I wrote a chapter of “Fae Death”, a work I’m collaborating on, the other night. It wasn’t very lengthy, only around 2,000 words, but by the closing sentence I was exhausted, both physically and emotionally. I couldn’t bring myself to do so much as look over what I’d written until the next morning.

Was I forcing the story? No. The dialogue very nearly wrote itself. My characters had veered slightly from my original road map, but that’s almost never a bad thing, it’s what gives them character after all. All that was needed was a slight nudge on my part to move them back in the direction they needed to go. The chapter ended well. Very well. So why was I so tired by the end of it?

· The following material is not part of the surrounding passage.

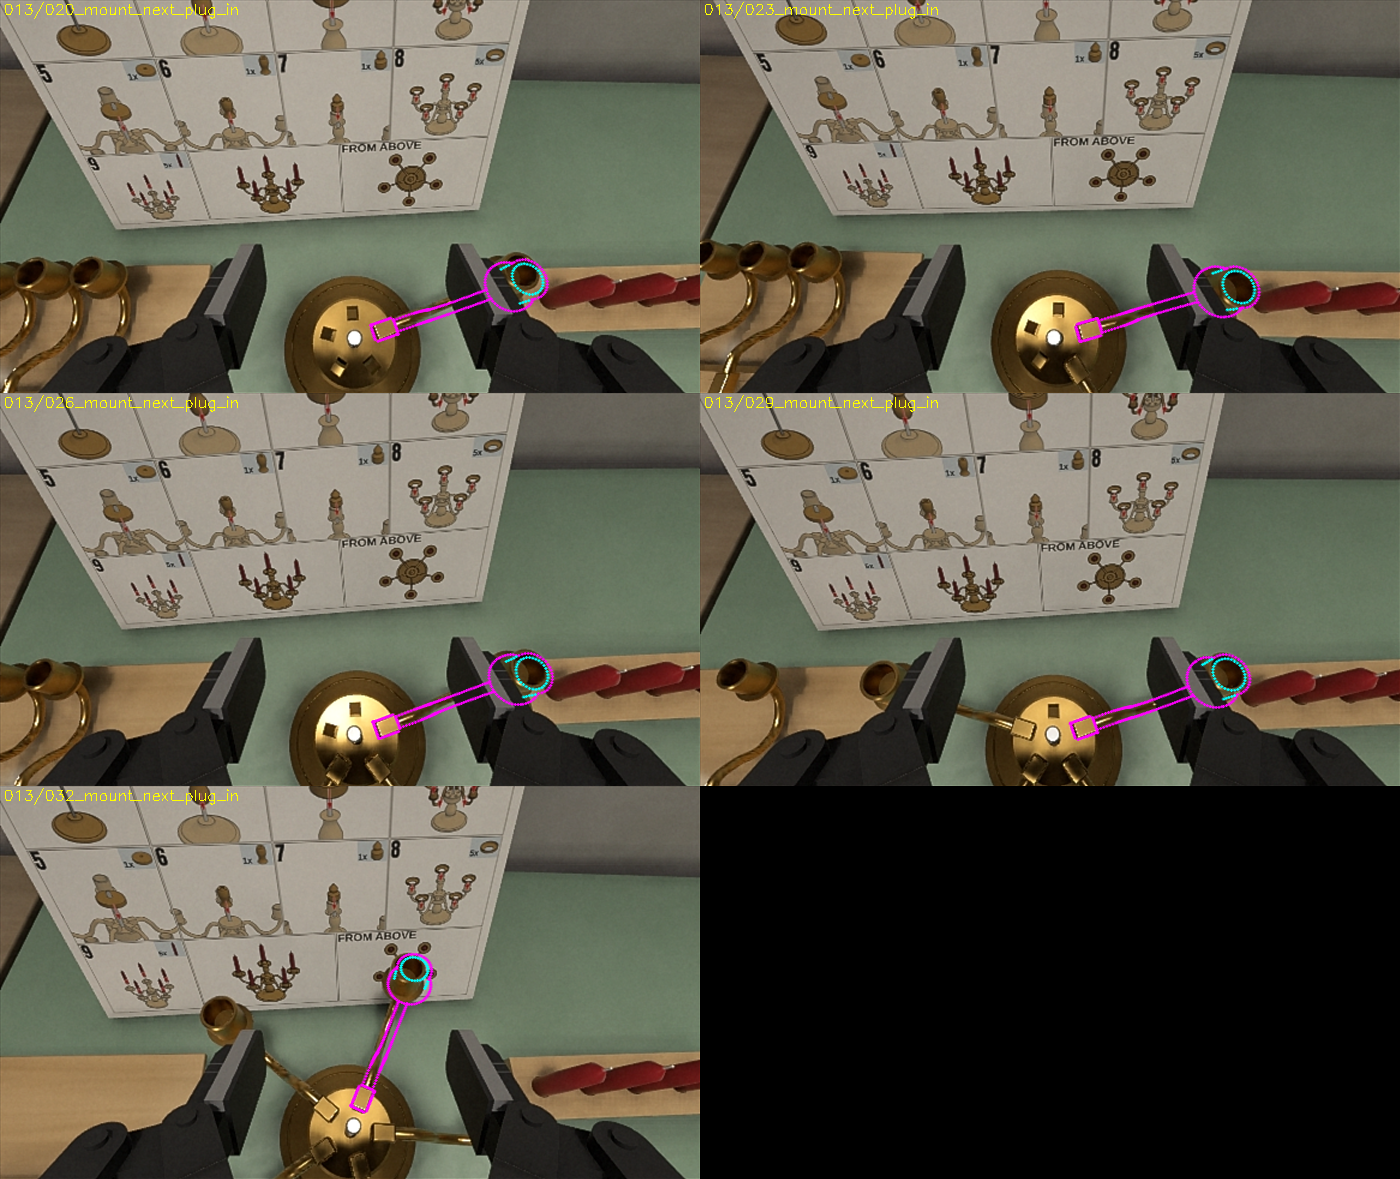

The simple answer is that my characters were having a fairly heated discussion through most of the chapter. Their emotions were high, and their level of emotion forced me to pour a lot of my own into their conversation. If I hadn’t poured that level of intensity into them, the whole situation would have read as flat. By the time their conversation had ended neither they, nor I, had anything left to give. It was only by sheer coincidence that the scene was set at night so both my characters and their writer headed off to bed.

It’s this level of emotional involvement with your characters that makes them jump off the page and into the hearts of the reader. If you find that you’re writing what is supposed to be a deeply emotional scene, but you’re not feeling the emotions yourself, then you might want to try to put yourself a little farther into the minds of your characters. If you aren’t feeling what they are, how is your reader supposed to feel it?

And in the end, it’s the reader that we all write for, isn’t it?